Ø  WEDERKERIGHEID of TEGENSTRIJDIG?

Ø  WAAR VINDEN WE DE STORING?

Ø  WIE of WAT, DRAAGT VERANTWOORDELIJKHEID?

Ø  EN WAAR VINDEN WE DE JUISTE STURING?

(5) Hoe verhoudt de moderne gestructureerde wereld zich tot de oude verhalen, en hoe passen we de oude en de nieuwe verhalen samen, in een toekomstig perspectief? De oude verhalen bieden ons wel wijsheid dat nog steeds opgang doet, maar zij belemmeren ons ook. Door haar vasthoudendheid, op veel punten.

 

Belemmeren ons om vernieuwende en wetenschappelijke wijsheid en of theorieën samen te voegen. Tot een nieuw gezamenlijk denksysteem of ‘denkorde’.

Die oude Wijsheidsverhalen zijn niet altijd geschikt om de mens en de 21ste eeuw in goede banen te leiden. Wel kunnen zij ons moreel richting blijven geven, in het hoe omgaan met elkaar door gerechtigheid en mededogen. Zoals we dat ook al deels aan het doen zijn, in de spirituele en humanitaire alternatieve denkwijzen in de wereld van vandaag. Die zijn eigen toepasbare omgangsvormen op een breed sociaal milieu aan het creëren zijn, zoals ongehuwd samenwonen, homohuwelijken enz.

(6) Waar vinden we de nieuwe vormen voor sturing en verantwoordelijkheid?

(7) Buiten de machtsverhoudingen, van kerkelijke instituten, overheden ewetboeken om, dienen we op zoek te gaan naar 'gemeenschappelijke gedachtenstromen', die ons er toe aanzetten om in dialoog, en met respect voor het verleden, opnieuw kerk of religie te gaan vormen, in reële samenhang met een veranderende samenleving, die niet meer zonder technologische apparaten en hulpmiddelen kan. 

 GEMEENSCHAPPELIJKE GEDACHTENSTROMEN ONDER EEN ‘OVERKOEPELENDE TOTALITEIT’ BRENGEN.

 (8) We dienen 'gemeenschappelijke gedachtenstromen’, samen te voegen, uit de te onderscheiden religieuze instituten of godsdiensten. Of op zijn minst naast elkaar te leggen, opdat er daardoor eengemeenschappelijk sturing’ en verantwoordelijkheid ontstaat in onze samenlevingen.

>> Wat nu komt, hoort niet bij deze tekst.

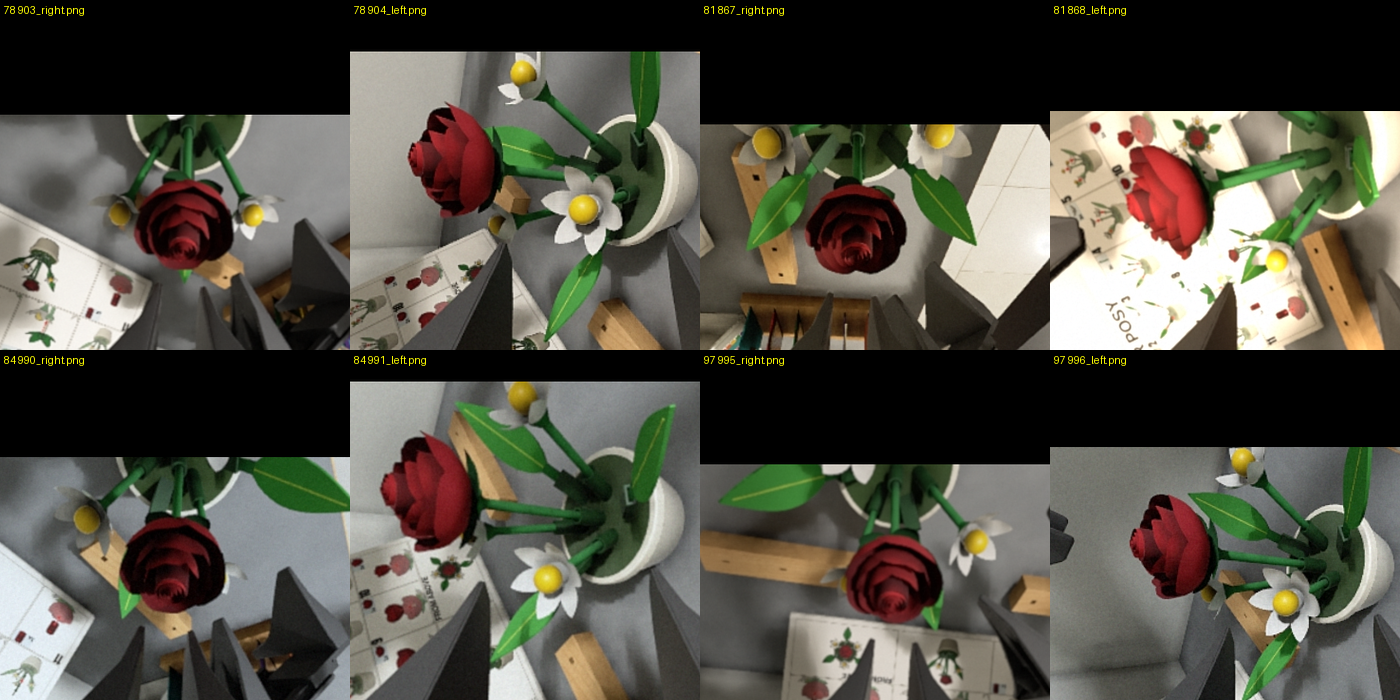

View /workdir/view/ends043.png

 (9) Waaraan een ieder mee kan doen, gelovig of ongelovig, kerkelijk of niet kerkelijk. Met de idee dat het 'goddelijke' als een overkoepelend begrip gezien kan worden. Dat ons er toe kan brengen, elkaar niet te bestrijden, maar om de gemeenschappelijke kenmerken te ontdekken. Dat een gemeenschappelijk streven kan worden, om in harmonie, met en naast elkaar leven. Dat een gemeenschappelijke sturing kan worden, op weg naar het goede, boven alle eigenbelangen uit. Geen nieuwe religieuze instituten, maar een ‘overkoepelende totaliteit’ die de verschillende organen, in vriendschappelijke verbondenheid met elkaar verbindt.

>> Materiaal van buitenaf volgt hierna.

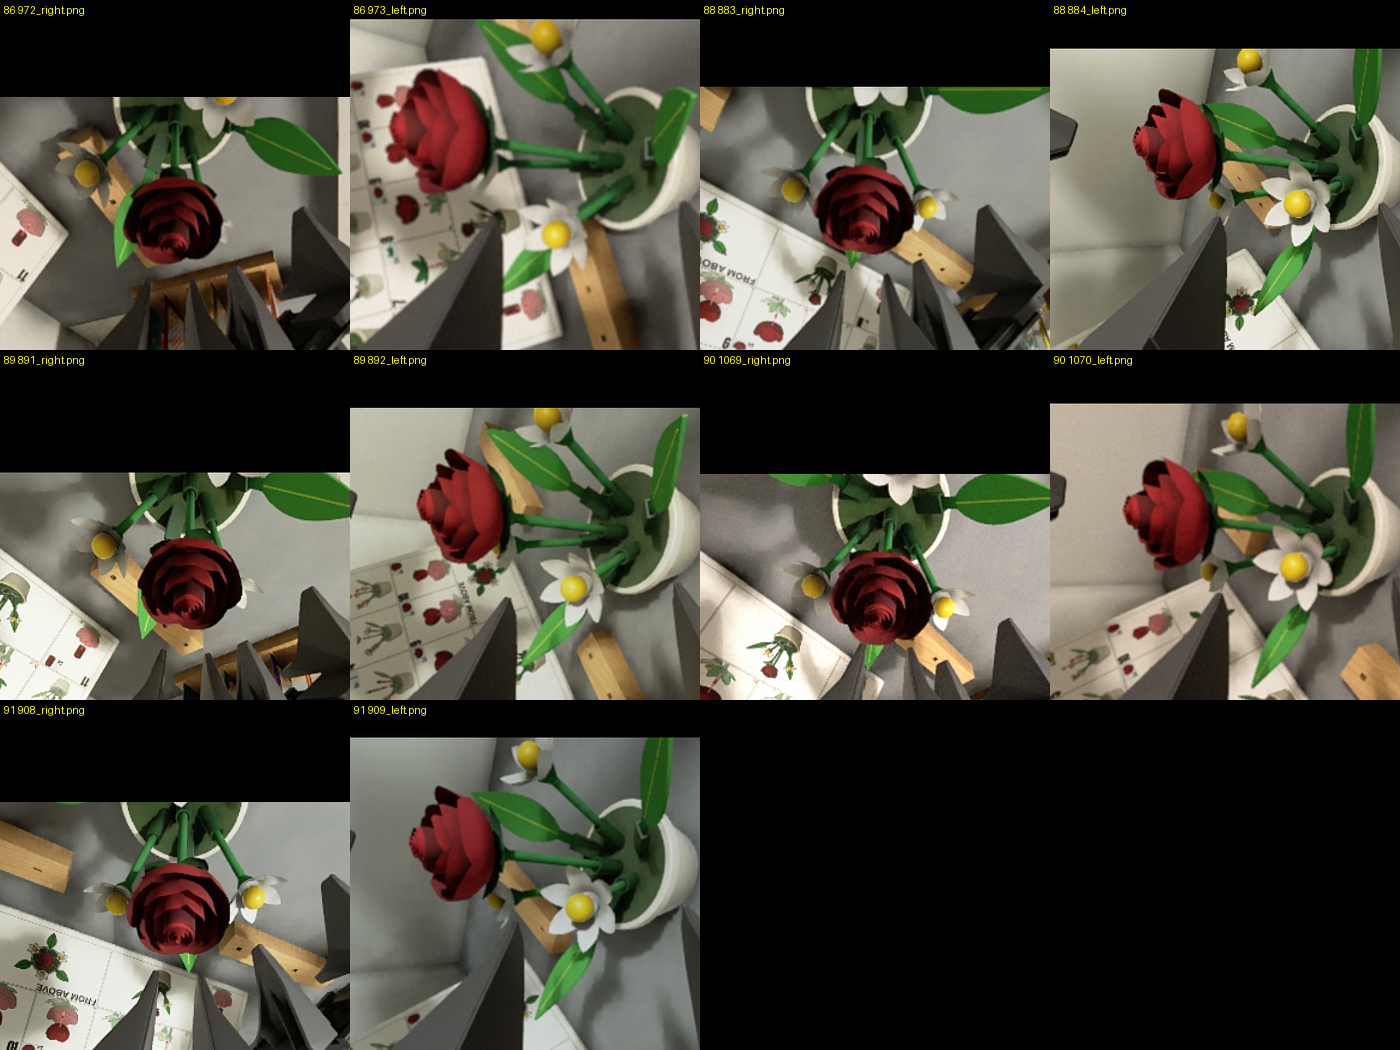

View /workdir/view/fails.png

 Een sturing volgen die alle gemeenschappelijke kenmerken van religie en geloofswaarheden bij elkaar brengt, zoals; 

(10) Mededogen, saamhorigheid, respect voor het anders zijn, respect voor het leven, liefdesverhoudingen accepteren, gerechtigheid tot stand brengen, solidariteit stimuleren, sociale verantwoordelijkheid nemen, respect voor het anders zijn uitspreken, ethische en moralistische vormen in samenleving bevorderen, en het besef van het gelijkwaardigheidsbeginsel van den beginnen af herstellen.

Hervorming en omvorming stimuleren, opdat maatschappijen zich kunnen voorbereiden op een toekomst die ‘menswaardig’ blijft. ‘Sturing’ kan je hier lezen als een gemeenschappelijke stroming, in alle geledingen van onze maatschappij en samenleving, die ons mensen naar een ‘gezamenlijk’ voortbewegen in een bepaalde richting dirigeert. Naar ‘voltooiing’ in menswording.

STURING:

Sturing boven de volkspartijen, religieuze verbanden, en de nu nog vaak conflictueuze partijen uit.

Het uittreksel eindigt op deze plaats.